The career arc was skeletal through renderings of “Three Times a Day,” “Rebound,” “Nothing Like You,” “License to Confuse,” and “Rebound”; Lou scraped away at two acoustics, but the tone of Jason’s Rickenbacker was identical to the albums. The digital drummer continued to hold his own, laying down scrappy, nearly cymbal-less rhythms that sounded like they were recorded drunk and high in a cavernous airport bathroom.
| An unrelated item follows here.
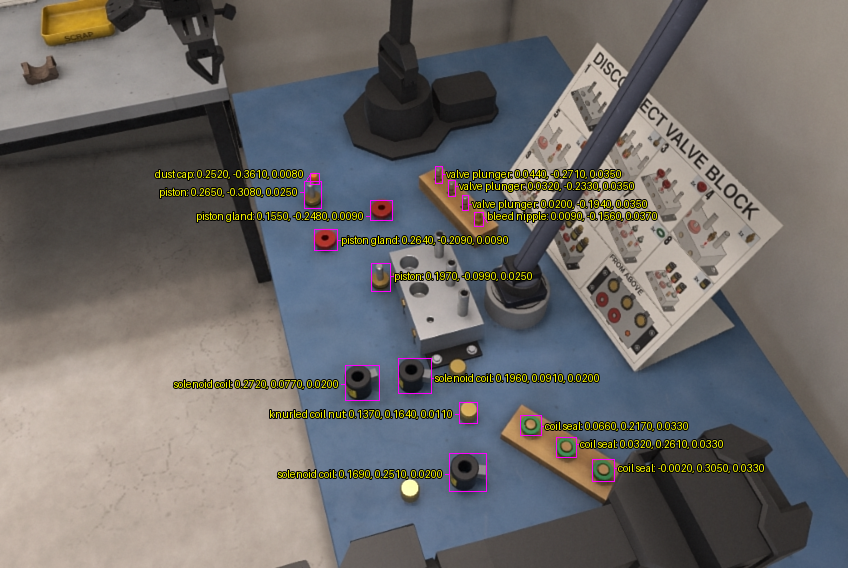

And though each track ended with a touch of the pause button, diehards in the audience wouldn’t be ignored. “Pound My Skinny Head!” they screamed. “True Hardcore!” Sheesh, these guys – it’s always guys – were yelling out Sentridoh stuff that was mostly noise and tape loops to begin with. Barlow and Loewenstein laughed it off, occasionally pointing to their boom box buddy with incredulity. But they were also accommodating, playing for two hours and getting to most of their catalog’s highlights. The format did fail them at points. Barlow’s spare guitar lines couldn’t effectively replicate some of Harmacy and Bakesale‘s more involved dynamics; numbers were at times muddled and bass-heavy, like listening to Sebadoh through a Pabst-soaked pillow. But the melodies largely remained, especially for highlights like Loewenstein’s “S. Soup” (“Crazy people are right on!”) or “Homemade,” Barlow’s plaintive paean to wacking off.
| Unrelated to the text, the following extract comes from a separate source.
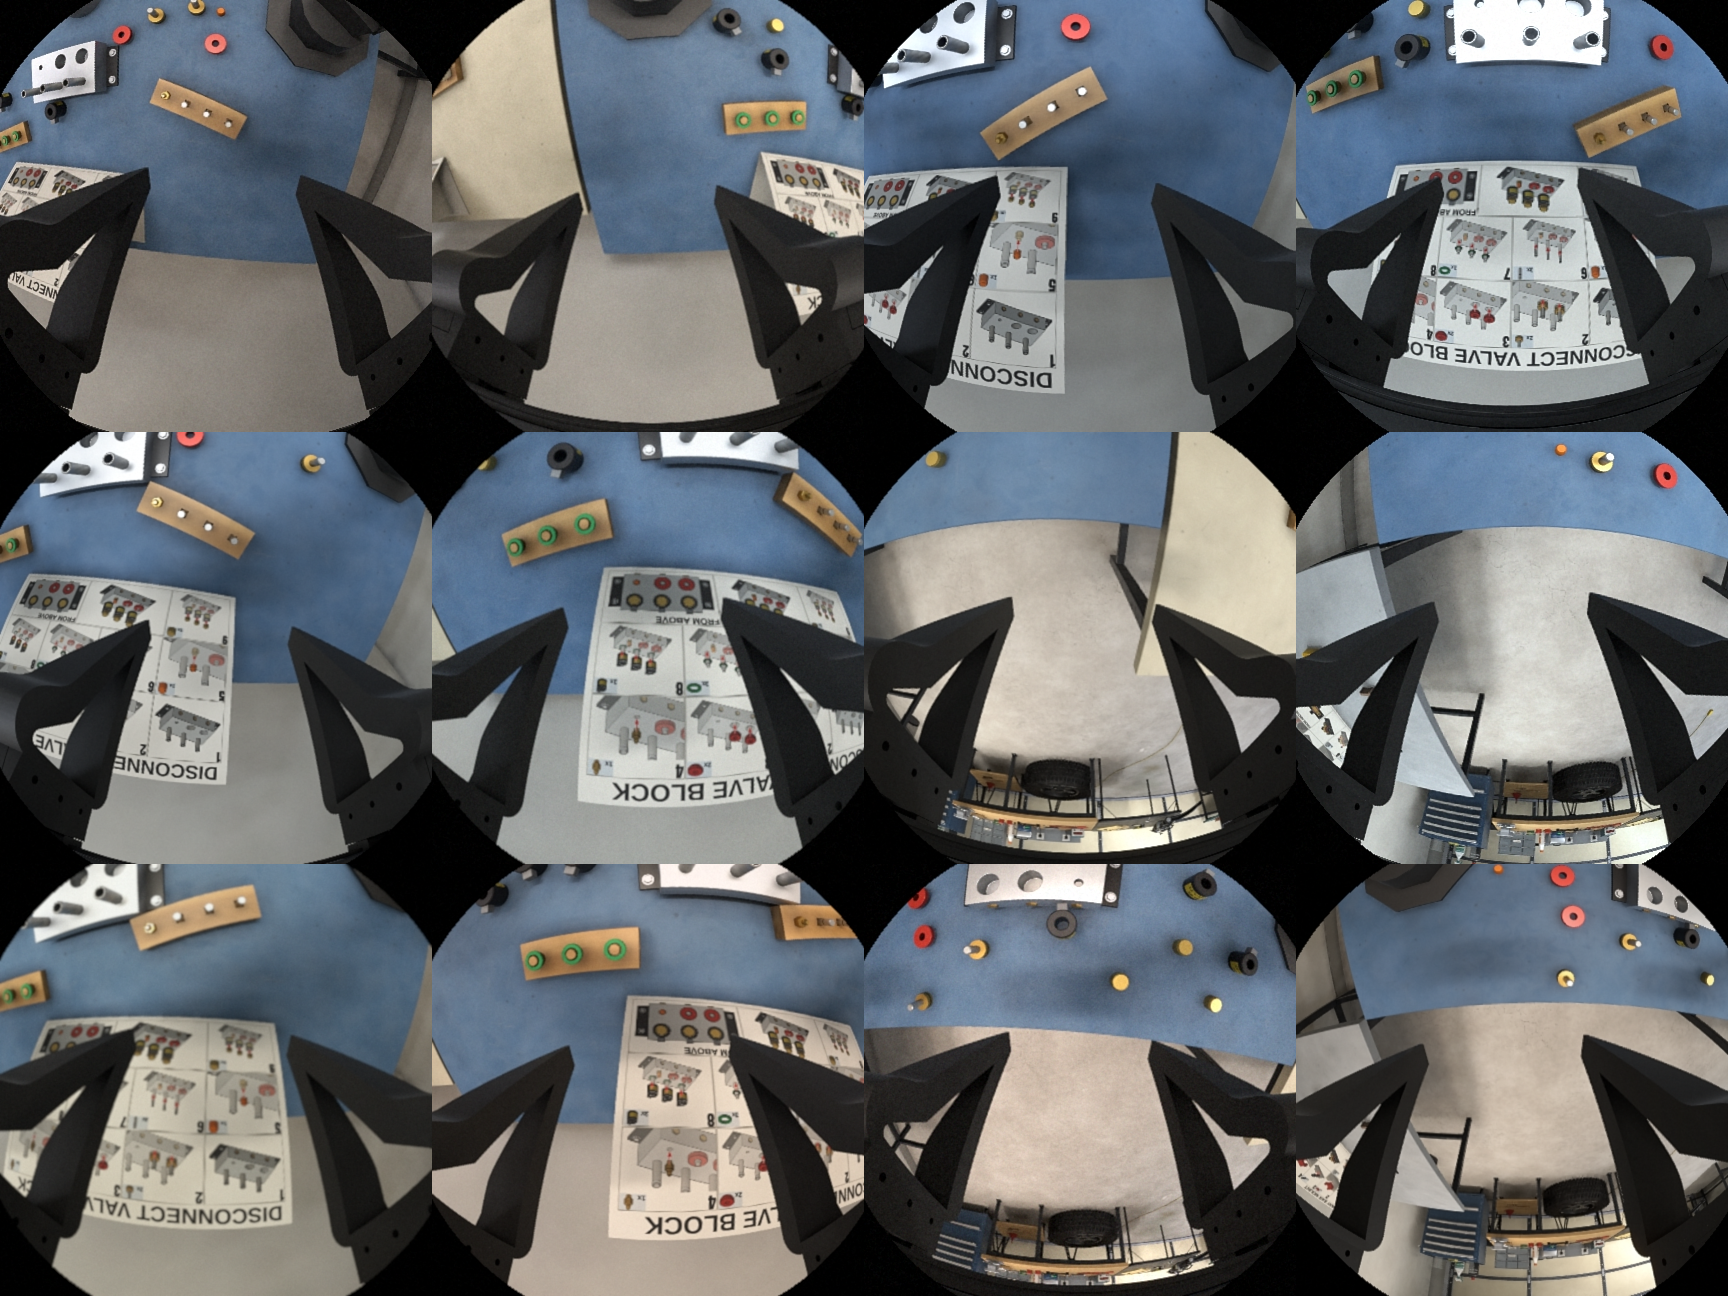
The latter number got the girl next to me moving. More plucky than pretty, she and her pal sipped Amstel Lights and smoothed their blouses nervously even as they bopped in a weird sort of half-skip. It was an endearing thing, this dance, wonderfully and spontaneously at odds with Lou’s vaguely creepy “naked and loose when no one’s home” crooning on stage. My pal Klein and I speculated, deciding the girls were schoolteachers on the town, the dance a relic of their decidedly less snooty dorm room past. Their skippin’ feet were nostalgic for 10, 12 years earlier, just like those guys yelling requests for ancient cassette recordings. And Lou and Jason? The sideways smiles they shared between sips of wine and Heineken said they were, too.

BLOOD ON THE WALLS! BLOOD ON THE WALLS!

JTL

You can find lots of mp3s and stuff at Barlow’s site and all kinds of crap at Loewenstein’s site.

4 thoughts on “Sebadoh: The Beauty of the Rebound”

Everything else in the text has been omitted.